A desoneração da folha de pagamentos das empresas efetuada por Dilma vinha acompanhada da perspectiva de substituir a contribuição previdenciária convencional por uma taxação sobre o faturamento.

As CAPS [Caixas de Aposentadorias e Pensões], de 1923, quando o Brasil era uma economia aberta, eram financiadas também com mecanismo equivalente, que reduz o custo da produção e torna-a mais competitiva.
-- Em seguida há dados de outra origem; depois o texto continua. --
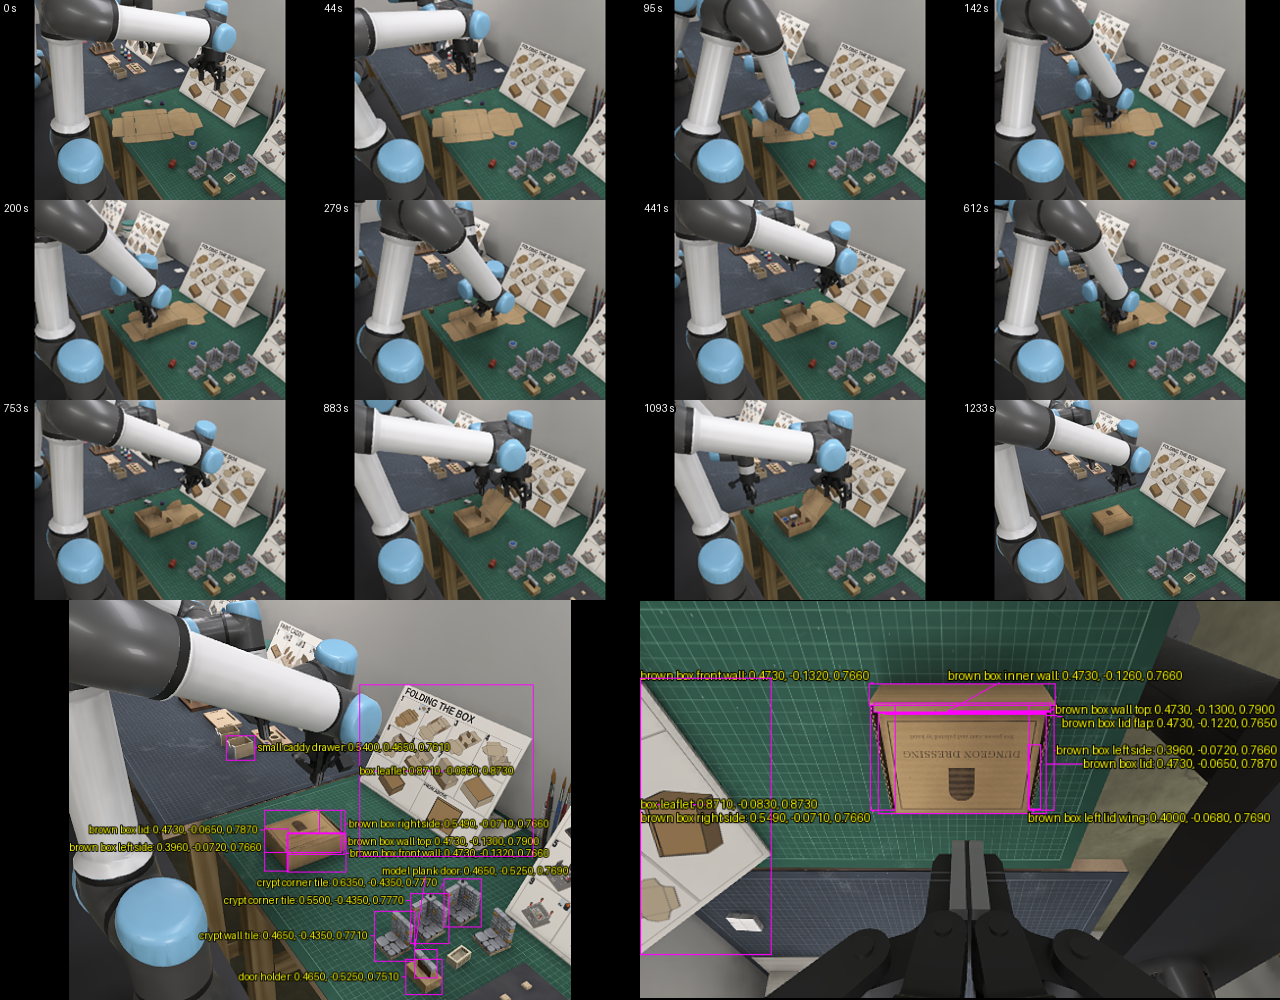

Apesar de controversas, as desonerações sinalizavam para um processo incremental de reforma tributária pró-investimento.

Este era o entendimento da CNI, que, em 2014, assinalava ser a medida apoiada por 92% dos empresários, favorecendo o investimento e o emprego.

O problema é que tal estímulo não veio acompanhado da elevação dos investimentos. Por quê?

Por que a taxa de lucros já vinha em declínio há algum tempo, por força da pressão dos importados?

Por que a financeirização da economia brasileira torna todos cúmplices dos juros altos e os ganhos vislumbrados com as desonerações foram majoritariamente para as aplicações financeiras?

Por que Dilma, ao contrário de Lula, desprezou os fóruns de articulação com o empresariado e deixou crescer a desconfiança, alimentada diuturnamente pela mídia, desde 2012, quando resolveu enfrentar os bancos (além, é claro, das medidas controversas na área de energia e nas licitações nas rodovias)?

Não é fácil determinar as razões da ausência de resposta dos empresários.

Apesar dos juros maternais do BNDES, da desvalorização cambial progressiva ocorrida no governo Dilma e das desonerações, os empresários não investiram como se esperava, além de começarem a pressionar pela mudança da lei do salário mínimo e da legislação trabalhista, reaproximando-se do discurso da década de 1990 e abandonando o pacto proposto no Plano Plurianual de 2004-2007(crescimento puxado pela expansão do consumo de massas, com elevação da inovação nas empresas).

Sem inversões, o resultado foi a queda da arrecadação.

A queda do preço do petróleo e a Lava Jato completaram o serviço, detonando a Petrobrás e as construtoras brasileiras, impedindo que as obras públicas sustentassem o crescimento.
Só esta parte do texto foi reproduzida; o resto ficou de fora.